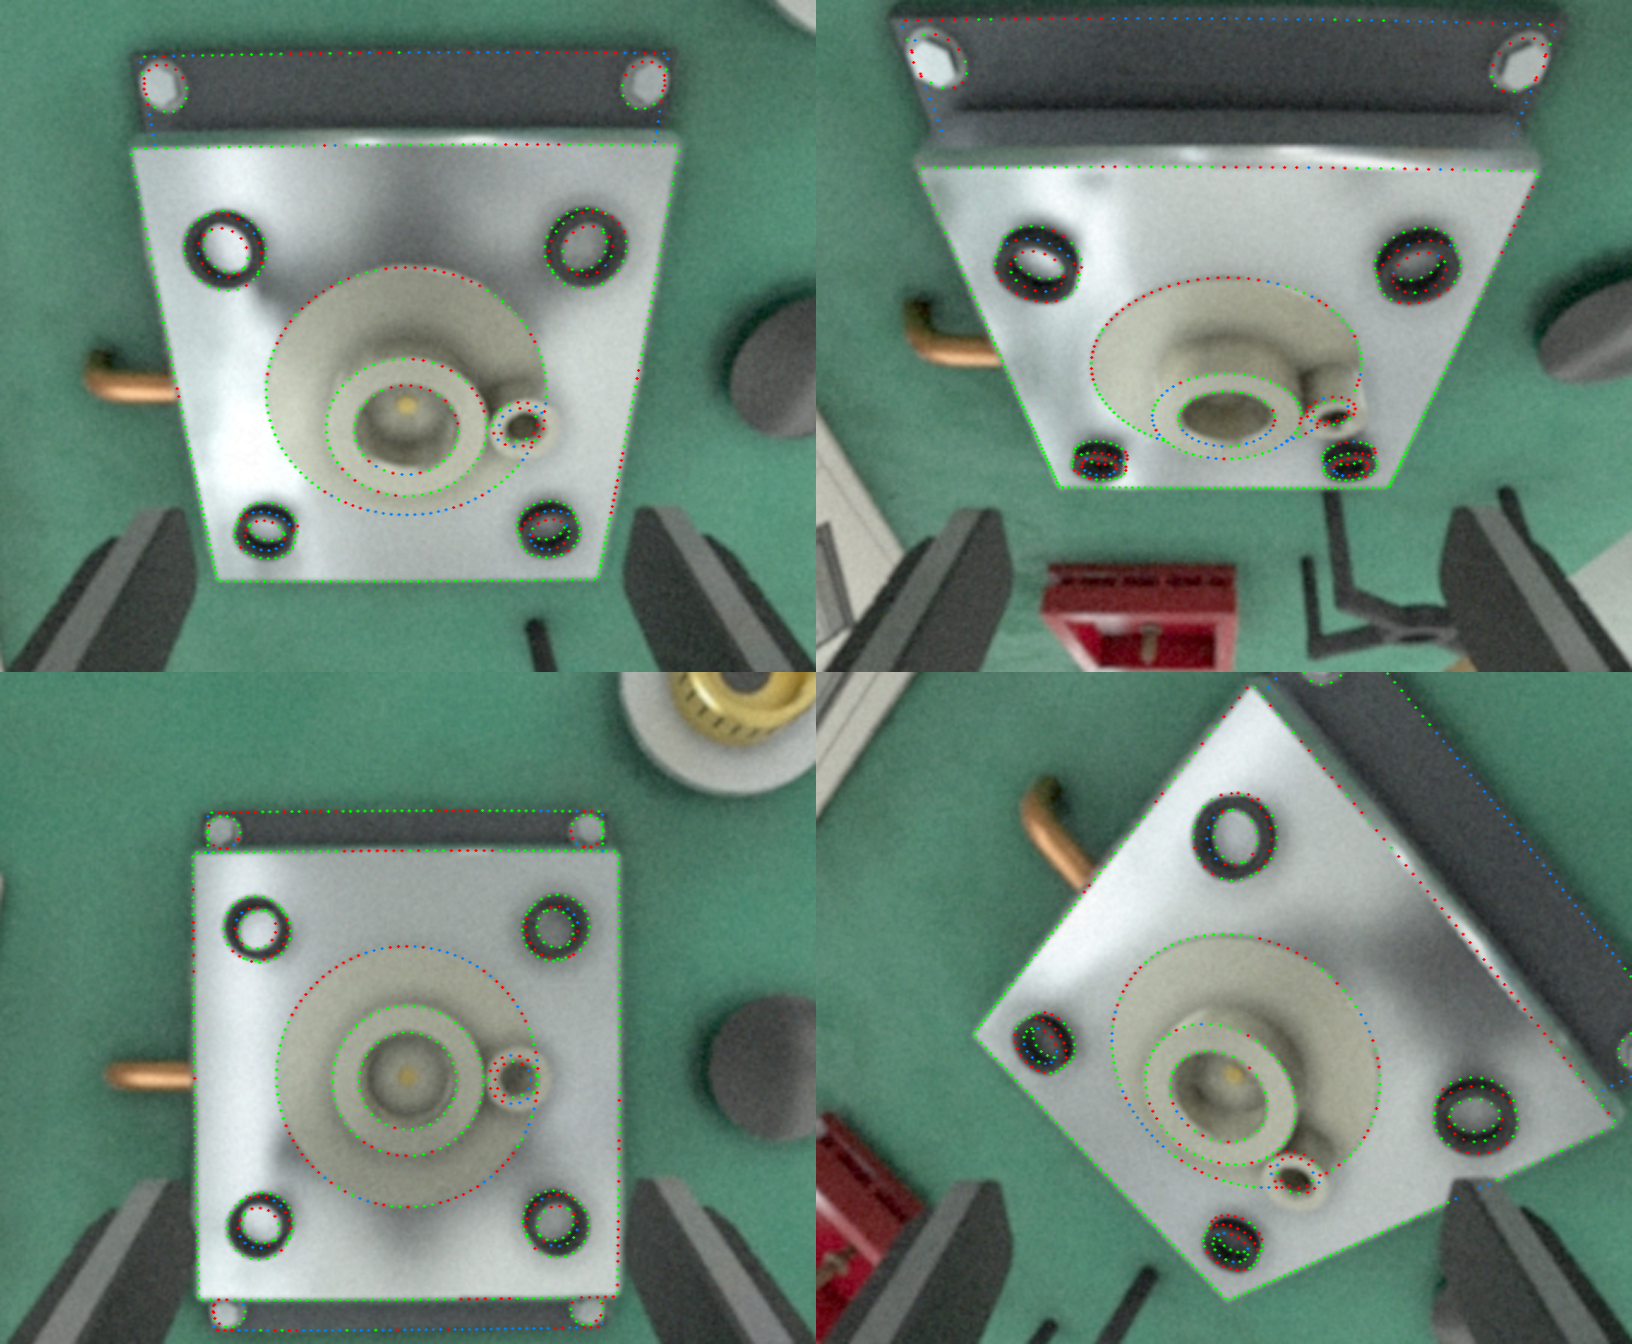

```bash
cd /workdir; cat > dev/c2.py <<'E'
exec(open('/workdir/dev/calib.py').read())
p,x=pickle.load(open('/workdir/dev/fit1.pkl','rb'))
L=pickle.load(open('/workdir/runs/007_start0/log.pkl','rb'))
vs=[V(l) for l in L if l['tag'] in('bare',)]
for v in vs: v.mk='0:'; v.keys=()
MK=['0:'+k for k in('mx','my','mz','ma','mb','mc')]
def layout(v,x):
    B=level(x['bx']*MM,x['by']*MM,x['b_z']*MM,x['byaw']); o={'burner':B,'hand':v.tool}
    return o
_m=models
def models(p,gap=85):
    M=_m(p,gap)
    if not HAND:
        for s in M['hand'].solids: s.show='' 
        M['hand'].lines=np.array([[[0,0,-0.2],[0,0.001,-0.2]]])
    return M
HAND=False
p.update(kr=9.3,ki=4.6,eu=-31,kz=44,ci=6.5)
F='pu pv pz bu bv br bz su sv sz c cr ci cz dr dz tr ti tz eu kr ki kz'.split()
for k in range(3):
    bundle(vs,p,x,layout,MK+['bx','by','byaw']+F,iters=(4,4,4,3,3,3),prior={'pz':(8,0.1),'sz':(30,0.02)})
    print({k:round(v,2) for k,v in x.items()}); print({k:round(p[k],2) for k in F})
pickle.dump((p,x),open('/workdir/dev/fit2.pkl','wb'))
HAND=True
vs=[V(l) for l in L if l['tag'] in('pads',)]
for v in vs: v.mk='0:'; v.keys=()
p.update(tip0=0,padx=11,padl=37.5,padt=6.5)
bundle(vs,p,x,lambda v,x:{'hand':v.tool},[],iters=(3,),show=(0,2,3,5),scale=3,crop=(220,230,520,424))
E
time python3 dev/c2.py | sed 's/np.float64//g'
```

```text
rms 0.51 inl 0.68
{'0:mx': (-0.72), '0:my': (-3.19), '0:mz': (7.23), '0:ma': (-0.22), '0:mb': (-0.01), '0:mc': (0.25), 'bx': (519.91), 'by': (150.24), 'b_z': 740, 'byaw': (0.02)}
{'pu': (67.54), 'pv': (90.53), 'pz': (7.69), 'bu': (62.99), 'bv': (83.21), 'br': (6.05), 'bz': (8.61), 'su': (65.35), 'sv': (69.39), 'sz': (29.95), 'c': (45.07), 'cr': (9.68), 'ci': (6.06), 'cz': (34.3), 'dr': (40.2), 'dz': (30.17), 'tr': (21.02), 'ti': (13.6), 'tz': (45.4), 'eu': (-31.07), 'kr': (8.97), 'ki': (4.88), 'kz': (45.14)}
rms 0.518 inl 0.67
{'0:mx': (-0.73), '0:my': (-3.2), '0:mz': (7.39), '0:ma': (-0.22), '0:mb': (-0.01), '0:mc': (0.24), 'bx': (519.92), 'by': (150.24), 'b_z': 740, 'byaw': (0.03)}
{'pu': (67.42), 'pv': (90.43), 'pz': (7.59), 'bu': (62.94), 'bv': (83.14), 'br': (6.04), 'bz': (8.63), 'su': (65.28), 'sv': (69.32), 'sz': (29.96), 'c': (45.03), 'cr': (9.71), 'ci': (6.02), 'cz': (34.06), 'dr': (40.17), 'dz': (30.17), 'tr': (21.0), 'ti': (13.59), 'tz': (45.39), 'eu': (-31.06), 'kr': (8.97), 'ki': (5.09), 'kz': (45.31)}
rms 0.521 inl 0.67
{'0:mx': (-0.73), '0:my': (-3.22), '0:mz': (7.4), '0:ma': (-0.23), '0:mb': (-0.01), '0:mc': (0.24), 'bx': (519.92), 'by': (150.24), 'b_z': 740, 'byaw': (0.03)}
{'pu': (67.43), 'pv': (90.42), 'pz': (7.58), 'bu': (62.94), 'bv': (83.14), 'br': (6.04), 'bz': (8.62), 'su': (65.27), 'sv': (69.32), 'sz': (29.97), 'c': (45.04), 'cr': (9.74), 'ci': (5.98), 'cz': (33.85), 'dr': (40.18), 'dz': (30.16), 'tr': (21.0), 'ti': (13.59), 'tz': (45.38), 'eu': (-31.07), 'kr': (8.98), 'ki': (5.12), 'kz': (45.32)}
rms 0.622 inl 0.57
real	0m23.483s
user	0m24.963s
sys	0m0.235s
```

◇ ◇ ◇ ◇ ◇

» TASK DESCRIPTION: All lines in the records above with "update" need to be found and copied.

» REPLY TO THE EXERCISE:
p.update(kr=9.3,ki=4.6,eu=-31,kz=44,ci=6.5)
p.update(tip0=0,padx=11,padl=37.5,padt=6.5)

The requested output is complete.